REVIEW: A Feast for Crows

Author: George R.R. Martin

2005, Bantam

Filed Under: Fantasy

Find it on Goodreads

C4 Ratings...out of 10
Language..... 6
Entertainment..... 6
Depth..... 6

“Disappointing” best summarizes the fourth installment in A Song of Ice and Fire. I was thrilled by the previous book and delighted to see that Martin was finally starting to tighten up the plot lines. He focused his story within the broad boundaries that he’d established and poised the reader for a strident and exciting resolution. The forces of fire and ice were drawn together in what promised to be the burgeoning climax.

Instead, A Feast for Crows is predominantly an unwelcome tangent. New characters are introduced in the prologue, which is Martin’s normal pattern.
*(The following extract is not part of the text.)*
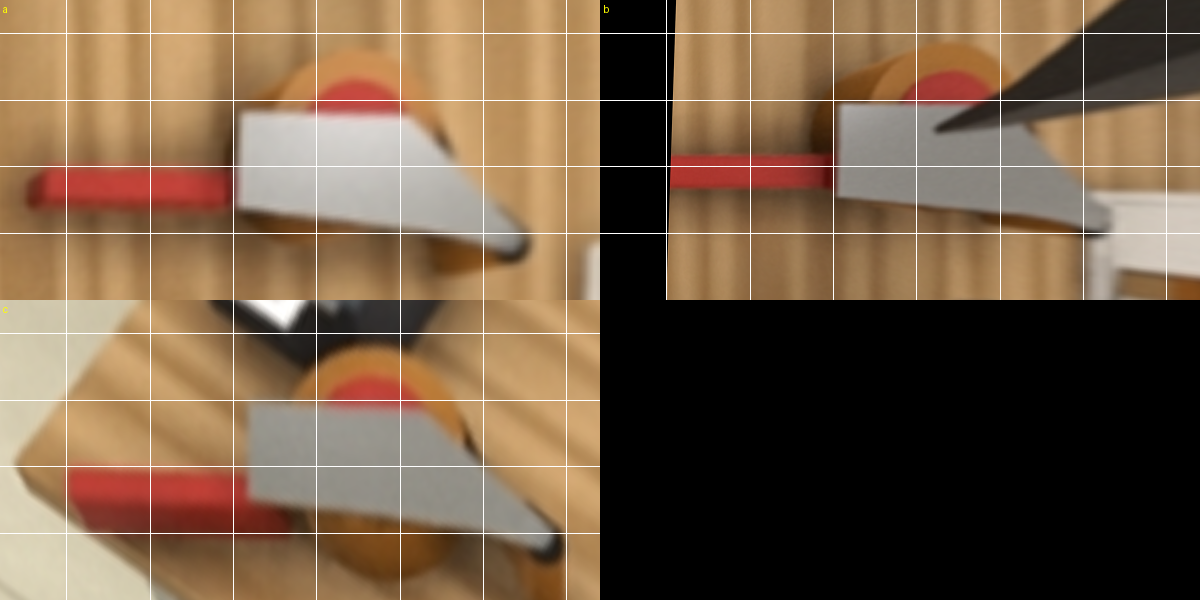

However, where previous prologues have served to heighten and focus the main story line, this one opens a doorway to a continuously expanding world and endless possibilities.

Martin’s style has never lent itself to a riveting pace. He usually advances his story incrementally and adjusts the pacing to heighten the drama in certain moments. However, this book is flat. Very little advancement occurs along the main plot. He ties up a few loose ends from previous installments, but generally he just plods along, focusing on characters that have been to-date mainly incidental. I assume some of these characters will  play bigger roles in future installments, but that’s not enough to satisfy the readers anxious to follow their favorite characters.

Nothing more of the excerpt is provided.